Les pleurs inconsolables de votre bébé vous prennent au dépourvu chaque soir ? Votre tout-petit se tortille, serre les poings, devient rouge, et semble souffrir sans raison visible ? Pour de nombreux parents, les coliques du nourrisson sont une épreuve aussi fréquente que déstabilisante durant les premiers mois de vie. Avant de passer aux solutions, faisons le point sur ce que recouvrent vraiment ces fameuses "coliques" et comment les distinguer d'autres manifestations.

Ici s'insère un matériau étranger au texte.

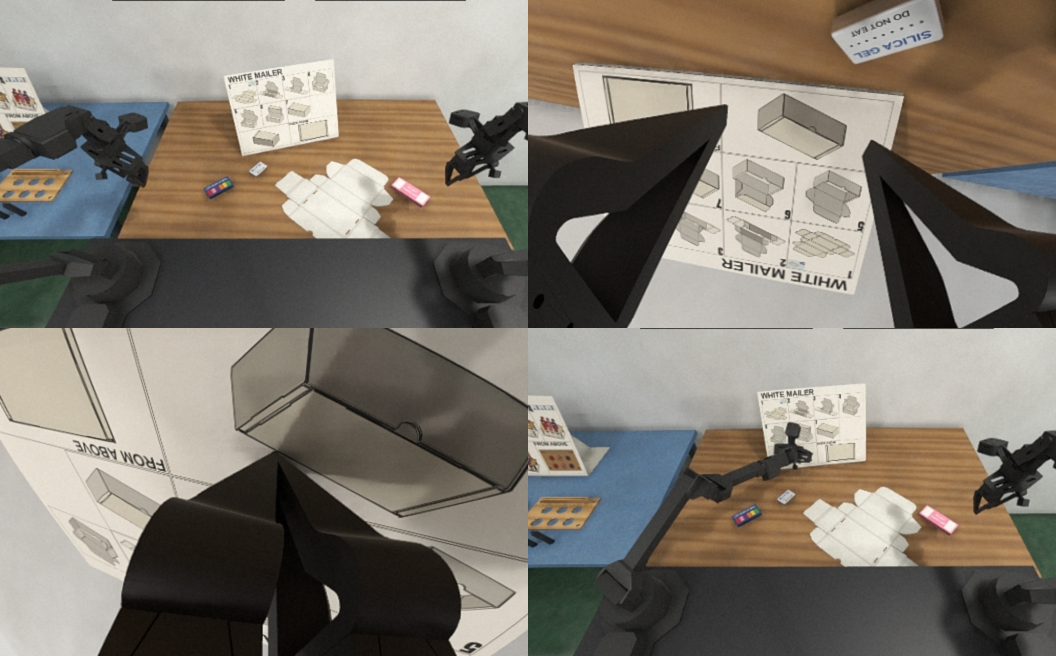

  • Que sont les coliques ? Ce terme désigne des crises de pleurs intenses et récurrentes, inexpliquées, chez les bébés de moins de 4 à 5 mois. Les épisodes surviennent le plus souvent en fin de journée ou le soir, sans lien direct avec la faim, la couche ou une maladie.
  • Combien de temps ça dure ? Typiquement, les coliques débutent vers la 2e ou 3e semaine, culminent vers 6 semaines et s’estompent vers 3 à 4 mois.
  • À quoi les reconnaît-on ? Bébé pleure plus de 3 heures par jour, plus de 3 jours par semaine, il se cambre, replie les jambes, a parfois le ventre dur ou des gaz. Entre les crises, il va bien.

Bon à savoir : Les coliques ne traduisent pas une maladie et ne laissent aucune séquelle. Elles sont éprouvantes pour bébé… et surtout pour les parents !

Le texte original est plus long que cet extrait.